Mar 20, 2005 21:25
i feel so fucking shitty now. i hurt one of the best friends i have ever had and nw i just cant be happy with myself. i think its because i took myself off my medication but thats no excuse. fucking drugs, they cause so much shit. they say that im forgiven but i can still hear the hurt in their voice. im such a fucking shitty person sometimes and i dont mean to be. i guess im more fucked up than i thought. god i mean my best friend! what the fuck was i thinking. i swear, i just really hate myself sometimes. and when i hurt someone its never intentional but it always seems to hurt them in the worst ways. i cant believe that i am lucky enough to still have them as a friend. i just take so much shit for granted...i mean its one of my friends that i would die for and i ditched them for no good reason. thats what bothers me the most is that i had NO fucking reason. i was just too stoned and just didnt even bother to think about their feelings. i really need to grow up some more and see what i do and how it affects things. well i dont know what else to say to them but im sorry. i dont think that they ever go on live journal but if anyone knows who i am talking about, please let them know how i feel and that it wasnt really all JC. (he just wanted me to tell him that because he saw how upset i got). im going to try to make it up but i dont see anything that could make things better. i wish i did....
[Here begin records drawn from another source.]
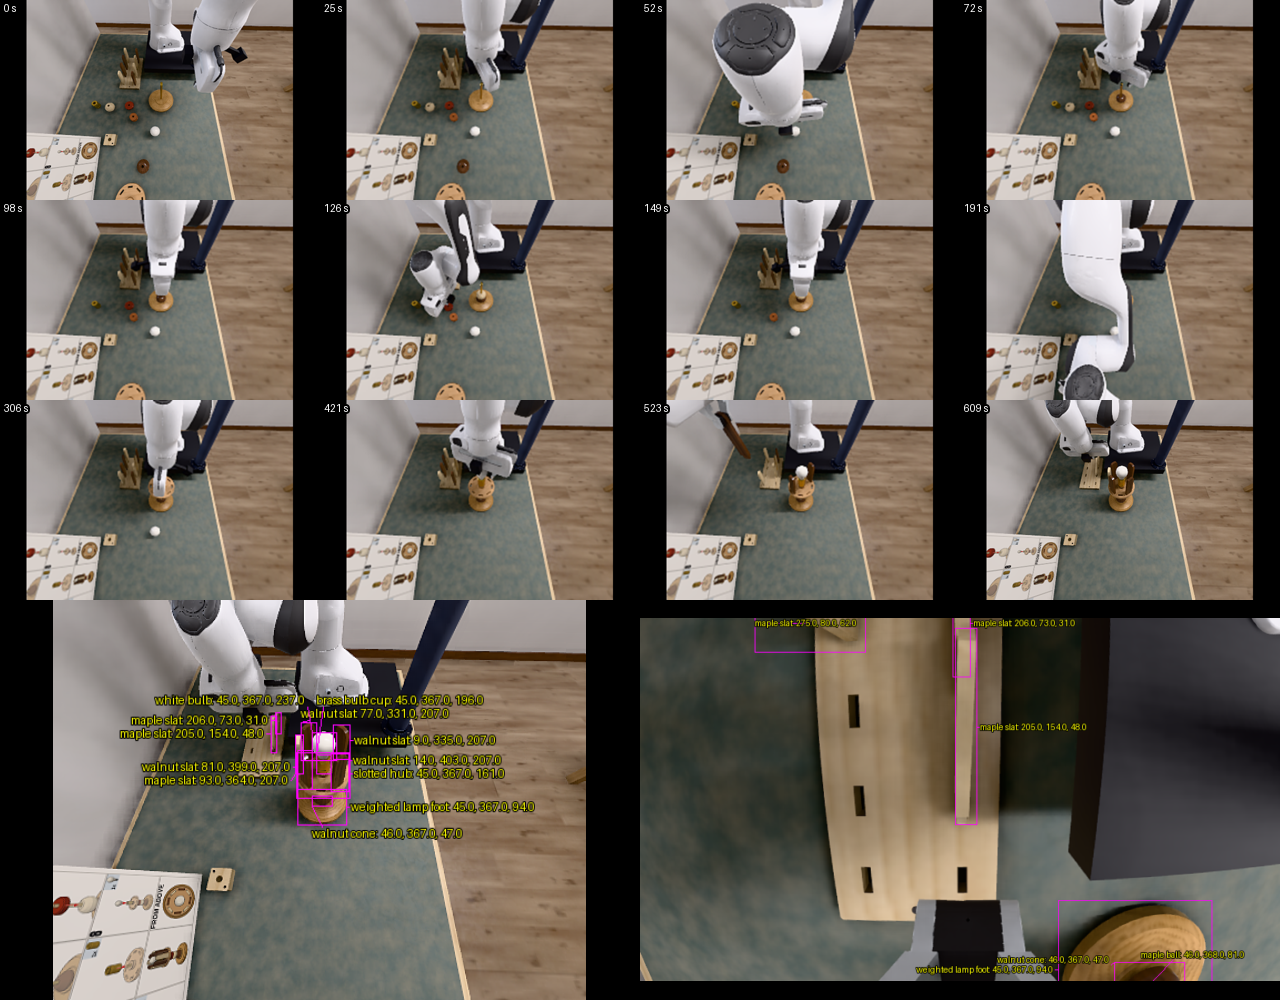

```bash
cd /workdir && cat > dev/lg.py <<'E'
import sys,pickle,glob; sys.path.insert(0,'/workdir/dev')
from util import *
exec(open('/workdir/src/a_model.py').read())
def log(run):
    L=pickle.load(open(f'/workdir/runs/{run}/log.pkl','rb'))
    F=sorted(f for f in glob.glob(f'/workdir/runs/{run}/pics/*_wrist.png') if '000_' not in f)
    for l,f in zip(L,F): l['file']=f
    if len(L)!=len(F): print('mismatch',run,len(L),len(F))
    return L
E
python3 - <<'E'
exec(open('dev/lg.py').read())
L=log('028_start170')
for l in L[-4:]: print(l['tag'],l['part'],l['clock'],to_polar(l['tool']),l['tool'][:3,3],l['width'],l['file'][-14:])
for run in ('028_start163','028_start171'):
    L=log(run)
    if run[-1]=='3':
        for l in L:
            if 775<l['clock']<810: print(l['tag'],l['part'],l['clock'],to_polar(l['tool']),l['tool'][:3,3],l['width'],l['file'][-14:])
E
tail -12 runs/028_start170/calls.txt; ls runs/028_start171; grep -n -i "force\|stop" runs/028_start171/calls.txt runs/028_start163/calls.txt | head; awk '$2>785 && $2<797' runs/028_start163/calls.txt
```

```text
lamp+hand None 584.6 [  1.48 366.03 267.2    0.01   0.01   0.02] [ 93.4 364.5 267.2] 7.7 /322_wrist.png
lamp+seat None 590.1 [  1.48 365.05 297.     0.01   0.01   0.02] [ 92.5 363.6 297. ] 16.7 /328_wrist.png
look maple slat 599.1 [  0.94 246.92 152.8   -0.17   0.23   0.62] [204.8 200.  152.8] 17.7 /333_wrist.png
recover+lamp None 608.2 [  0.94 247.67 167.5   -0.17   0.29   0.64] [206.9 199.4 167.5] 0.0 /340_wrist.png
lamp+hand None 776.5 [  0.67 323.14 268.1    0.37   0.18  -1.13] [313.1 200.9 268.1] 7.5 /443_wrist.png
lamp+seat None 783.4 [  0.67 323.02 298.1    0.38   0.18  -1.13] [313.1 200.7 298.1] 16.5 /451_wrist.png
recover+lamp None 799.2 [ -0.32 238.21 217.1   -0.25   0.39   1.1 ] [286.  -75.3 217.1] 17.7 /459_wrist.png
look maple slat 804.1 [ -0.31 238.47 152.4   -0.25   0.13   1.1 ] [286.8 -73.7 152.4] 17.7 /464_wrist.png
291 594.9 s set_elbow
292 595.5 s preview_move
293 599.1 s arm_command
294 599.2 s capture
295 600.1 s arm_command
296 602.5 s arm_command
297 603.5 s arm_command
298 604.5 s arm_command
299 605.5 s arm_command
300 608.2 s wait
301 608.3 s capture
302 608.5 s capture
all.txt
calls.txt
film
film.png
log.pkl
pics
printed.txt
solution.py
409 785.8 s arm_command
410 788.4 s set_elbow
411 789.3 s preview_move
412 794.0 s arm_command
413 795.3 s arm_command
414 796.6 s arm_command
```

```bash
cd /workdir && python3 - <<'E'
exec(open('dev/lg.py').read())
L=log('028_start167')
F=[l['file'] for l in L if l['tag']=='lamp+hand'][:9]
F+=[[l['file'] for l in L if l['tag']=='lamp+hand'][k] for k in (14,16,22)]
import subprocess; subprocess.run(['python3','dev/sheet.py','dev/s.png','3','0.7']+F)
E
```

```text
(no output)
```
well for other news, im moving in with JC in a few months, which makes me happy. im actually very happy with him. my parents are cool with it and probably dont want me around anymore. or so my mom hinted at. see, even in my home i cause so much shit. i just need to go away for awhile and settle down. i dont even want to party that much anymore. this weekend just made me realize what a bitch i can be. i make so many people feel miserable when i myself am the one who feels ugly inside.
(oh and to people who call me and i dont answer- i am either watching a movie, having sex, or both. if im not to stoned to remember, i will call you back if you leave a message) my phone just rings too god damn much. im tired of my Fur Elise ring tone.....that used to be my favorite song too :(
(im sorry JT)...truly i am....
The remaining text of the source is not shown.